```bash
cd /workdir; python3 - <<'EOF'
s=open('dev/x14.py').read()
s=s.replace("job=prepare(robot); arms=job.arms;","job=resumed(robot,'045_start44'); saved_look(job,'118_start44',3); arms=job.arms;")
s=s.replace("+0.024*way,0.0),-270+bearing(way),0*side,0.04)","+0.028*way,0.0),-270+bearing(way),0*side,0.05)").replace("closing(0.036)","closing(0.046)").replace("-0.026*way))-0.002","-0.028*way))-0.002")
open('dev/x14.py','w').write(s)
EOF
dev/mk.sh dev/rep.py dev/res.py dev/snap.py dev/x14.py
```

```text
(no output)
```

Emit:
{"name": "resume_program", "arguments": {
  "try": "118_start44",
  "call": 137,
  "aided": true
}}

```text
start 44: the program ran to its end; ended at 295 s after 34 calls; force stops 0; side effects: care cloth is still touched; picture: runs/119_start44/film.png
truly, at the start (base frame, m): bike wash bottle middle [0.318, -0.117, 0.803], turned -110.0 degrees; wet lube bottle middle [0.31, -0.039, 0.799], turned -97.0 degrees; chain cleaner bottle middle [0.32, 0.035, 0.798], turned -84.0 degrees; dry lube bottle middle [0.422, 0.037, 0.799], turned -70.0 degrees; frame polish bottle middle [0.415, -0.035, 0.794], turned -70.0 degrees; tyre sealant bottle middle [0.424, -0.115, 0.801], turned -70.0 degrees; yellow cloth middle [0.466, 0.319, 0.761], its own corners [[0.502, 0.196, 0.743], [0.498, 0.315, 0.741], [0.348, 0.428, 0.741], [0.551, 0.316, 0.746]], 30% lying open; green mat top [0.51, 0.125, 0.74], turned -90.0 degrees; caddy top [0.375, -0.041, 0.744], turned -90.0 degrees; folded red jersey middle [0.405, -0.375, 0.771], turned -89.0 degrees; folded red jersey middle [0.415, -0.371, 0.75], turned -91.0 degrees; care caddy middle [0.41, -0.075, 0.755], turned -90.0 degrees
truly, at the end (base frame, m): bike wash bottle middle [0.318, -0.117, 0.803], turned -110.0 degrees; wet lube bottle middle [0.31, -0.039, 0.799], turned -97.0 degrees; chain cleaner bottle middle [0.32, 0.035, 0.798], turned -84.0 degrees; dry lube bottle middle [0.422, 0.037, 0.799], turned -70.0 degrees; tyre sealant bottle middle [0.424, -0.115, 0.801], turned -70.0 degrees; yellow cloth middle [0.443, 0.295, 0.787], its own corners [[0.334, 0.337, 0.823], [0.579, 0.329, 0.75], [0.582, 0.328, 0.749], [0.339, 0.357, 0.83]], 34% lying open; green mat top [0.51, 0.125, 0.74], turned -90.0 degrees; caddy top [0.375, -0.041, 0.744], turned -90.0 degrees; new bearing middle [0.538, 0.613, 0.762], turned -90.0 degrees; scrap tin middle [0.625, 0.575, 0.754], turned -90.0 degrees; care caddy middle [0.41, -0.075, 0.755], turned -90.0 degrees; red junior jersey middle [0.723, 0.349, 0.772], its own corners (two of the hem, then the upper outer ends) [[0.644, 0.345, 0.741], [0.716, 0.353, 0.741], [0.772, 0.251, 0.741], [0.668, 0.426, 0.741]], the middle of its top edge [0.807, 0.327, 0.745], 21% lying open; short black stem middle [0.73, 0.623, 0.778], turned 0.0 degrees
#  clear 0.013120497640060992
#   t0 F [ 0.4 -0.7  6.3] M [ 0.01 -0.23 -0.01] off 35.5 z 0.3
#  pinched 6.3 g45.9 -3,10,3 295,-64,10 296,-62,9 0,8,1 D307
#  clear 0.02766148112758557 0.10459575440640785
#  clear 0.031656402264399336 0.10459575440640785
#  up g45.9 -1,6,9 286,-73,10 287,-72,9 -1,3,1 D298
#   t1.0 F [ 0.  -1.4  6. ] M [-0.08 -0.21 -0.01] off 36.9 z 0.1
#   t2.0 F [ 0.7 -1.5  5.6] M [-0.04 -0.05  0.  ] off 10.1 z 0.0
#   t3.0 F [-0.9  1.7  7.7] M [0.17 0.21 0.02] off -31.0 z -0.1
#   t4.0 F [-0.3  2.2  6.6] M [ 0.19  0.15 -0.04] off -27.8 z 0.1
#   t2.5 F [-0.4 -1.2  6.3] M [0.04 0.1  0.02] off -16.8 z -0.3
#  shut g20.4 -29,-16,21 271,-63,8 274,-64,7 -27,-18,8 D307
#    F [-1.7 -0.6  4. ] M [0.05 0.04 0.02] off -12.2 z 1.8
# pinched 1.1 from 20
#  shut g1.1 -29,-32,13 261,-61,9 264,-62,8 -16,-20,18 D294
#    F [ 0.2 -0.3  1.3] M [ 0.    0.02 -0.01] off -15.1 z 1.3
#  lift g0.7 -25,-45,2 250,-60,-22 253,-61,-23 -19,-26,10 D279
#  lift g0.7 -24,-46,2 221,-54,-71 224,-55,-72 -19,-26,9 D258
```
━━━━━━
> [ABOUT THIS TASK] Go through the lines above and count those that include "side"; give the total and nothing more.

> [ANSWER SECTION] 2